Terrible happenings in Jos, Central Nigeria, reported by of Ruth Gledhill, and the NY Times Lede Blog. It’s plain from this Channel 4 News interview that the Archbishop of Jos is a courageous man of faith, struggling to understand, source and respond to barbarity, corruption and chaos:
The problem isn’t an excess of his religion, but the relative helplessness of good and decent men like him, and communities he represents, to restrain what is obviously, as he points out, organised violence. The evil that Genesis warns us lies crouching at the door will out — Europe has its own stories of Bosnian mineshafts full of bodies. However the agony of Africa over the past forty years (Darfur, Burundi, DRC, etc.) and the comparative incomprehension of us all, goes marching on. How long?
3 comments:
This area has suffered violence with both Christians and Muslims instigating it. An earlier story in The Atlantic shows Abp Akinola deep in the incitement to violence unlike those clerics who have tried to be mediators.
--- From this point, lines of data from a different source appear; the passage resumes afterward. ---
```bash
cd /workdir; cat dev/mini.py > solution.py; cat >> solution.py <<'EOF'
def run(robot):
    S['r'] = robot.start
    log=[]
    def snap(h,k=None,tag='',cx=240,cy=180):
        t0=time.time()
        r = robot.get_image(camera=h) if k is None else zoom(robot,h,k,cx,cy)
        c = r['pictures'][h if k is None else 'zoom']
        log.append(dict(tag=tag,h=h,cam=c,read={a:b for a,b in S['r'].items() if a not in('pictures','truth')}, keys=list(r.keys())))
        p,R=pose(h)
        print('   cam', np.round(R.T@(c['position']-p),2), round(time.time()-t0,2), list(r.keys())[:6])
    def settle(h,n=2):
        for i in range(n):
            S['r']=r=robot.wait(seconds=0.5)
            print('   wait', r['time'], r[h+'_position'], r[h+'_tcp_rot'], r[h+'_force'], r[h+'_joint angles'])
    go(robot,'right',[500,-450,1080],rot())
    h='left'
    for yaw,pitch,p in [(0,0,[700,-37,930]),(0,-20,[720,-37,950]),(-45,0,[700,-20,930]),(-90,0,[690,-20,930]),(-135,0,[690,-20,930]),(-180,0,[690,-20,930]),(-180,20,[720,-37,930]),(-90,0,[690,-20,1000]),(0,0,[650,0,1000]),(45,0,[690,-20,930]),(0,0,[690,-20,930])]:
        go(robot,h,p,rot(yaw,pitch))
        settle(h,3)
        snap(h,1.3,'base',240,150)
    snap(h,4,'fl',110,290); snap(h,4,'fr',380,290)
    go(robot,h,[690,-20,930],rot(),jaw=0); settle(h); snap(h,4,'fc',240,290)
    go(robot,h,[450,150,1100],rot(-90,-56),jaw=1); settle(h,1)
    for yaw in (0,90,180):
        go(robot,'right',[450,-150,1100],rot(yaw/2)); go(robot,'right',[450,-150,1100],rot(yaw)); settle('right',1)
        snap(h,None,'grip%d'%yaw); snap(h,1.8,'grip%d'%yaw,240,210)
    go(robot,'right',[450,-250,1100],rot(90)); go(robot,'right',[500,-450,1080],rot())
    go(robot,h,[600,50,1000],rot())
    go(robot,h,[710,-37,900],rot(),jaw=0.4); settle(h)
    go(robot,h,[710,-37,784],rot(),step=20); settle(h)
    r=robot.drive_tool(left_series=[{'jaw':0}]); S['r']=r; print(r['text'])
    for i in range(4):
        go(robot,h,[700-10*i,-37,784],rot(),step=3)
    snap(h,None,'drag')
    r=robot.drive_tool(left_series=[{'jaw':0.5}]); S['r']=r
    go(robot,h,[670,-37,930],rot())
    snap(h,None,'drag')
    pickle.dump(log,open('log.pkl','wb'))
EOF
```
Episcopal Café commented here in 2008
Thanks Ann for the Nigeria link. I remember Abp Akinola (who doesn't figure in the Atlantic artcle) saying a rather sinister thing a few years ago about Muslims not having a monopoly of violence. The Jos bishop seems more authentic and genuinely puzzled about what is going on. Certainly I'd agree with most of the interviewees in the tlantic article that the root of the probem is corruption, bad governance and tribalism. I suppose the British not allowing missionaries in gave the Muslims a head start, but nw it's 50 years since the British left (longer in fact than they were there!) blaming everything on the British is probably part of the problem not the solution. Until they develop a viable civil society it looks as though there'll be violence aplemty, often lined up along religious fault lines... However note the Abp of Jos's engagement with local Muslims. It plainly isn't all Muslims or all Christians. So who is organizing the violence?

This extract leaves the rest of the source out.